The Freshest Chamber

Be Well Be Happy

“Our ability to find something to love, and to love again for the first time, depends greatly on how we resolve and integrate where we’ve been before. A great model for us exists in the chambered nautilus, an exquisite shell creature that lives along the ocean floor.  The nautilus is a deep-sea form of life that inches like a soft man in a hard shell finding his prayers along the bottom. Over time it builds a spiral shell, but always lives in the newest chamber.

“The other chambers, they say, contain a gas or liquid that helps the nautilus control its buoyancy.  Even here, a mute lesson in how to use the past:  live in the most recent chamber and use the others to stay afloat.

“Can we, in this way, build strong chambers for our traumas:  not living there, but breaking our past down ‘til it is fluid enough to lose most of its weight? Can we internalize where we’ve been enough to know that we are no longer living there?  When we can, life will seem lighter.

“It is not by accident that the nautilus turns its slow digestion of the bottom into a body that can float. It tells us that only time can put the past in perspective, and only when the past is behind us, and not before us, can we be open enough and empty enough to truly feel what is about to happen. Only by living in the freshest chamber of the heart can we love again and again for the first time.” (The Book of Awakening, Mark Nepo)
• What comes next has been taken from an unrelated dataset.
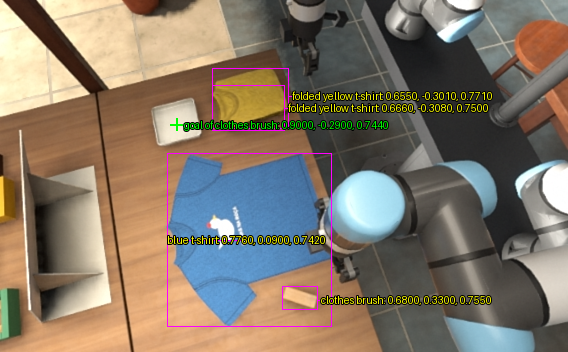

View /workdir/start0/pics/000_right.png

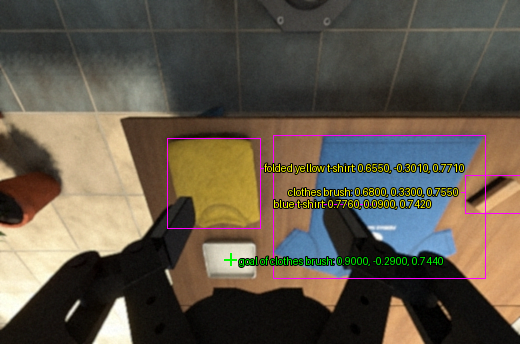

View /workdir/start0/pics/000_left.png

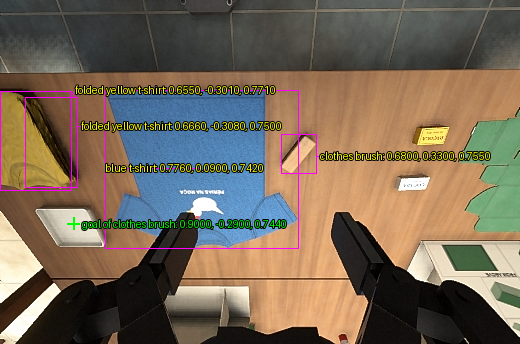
This is one of the most profound passages I have read in a long time. Maybe because it resonates deeply at this point in my life, or maybe because it is so pointed, full of sense and brings forth a process for perfect balance. 

Transform the bad, the hard, the trauma and integrate each by allowing them to become something that helps us to live rather than prevents us from living.  We can retell, re-feel, re-embody all of the bad things over and over again, but when we acknowledge, know and feel that they are a part of us—whether we like it or not—we create something that helps us to live—to float and swim like the nautilus.  We are a sum total of our experience on this earth—that is a lot of moments.  These millions of moments contributed to the people we are.  Using the past as a means to live now is a powerful message. 

A few days ago, I used the image above and scooped up some not so good life experiences and put them in a chamber below where I am living now and imagined them with very little weight—so light that they barely existed —only to keep the person I am living upward in the newest chamber, the freshest chamber of my heart. 

May you be happy.  May you be free. May you be grateful.  May you be compassionate.  May you let go of things that do not serve you. May you have inner peace.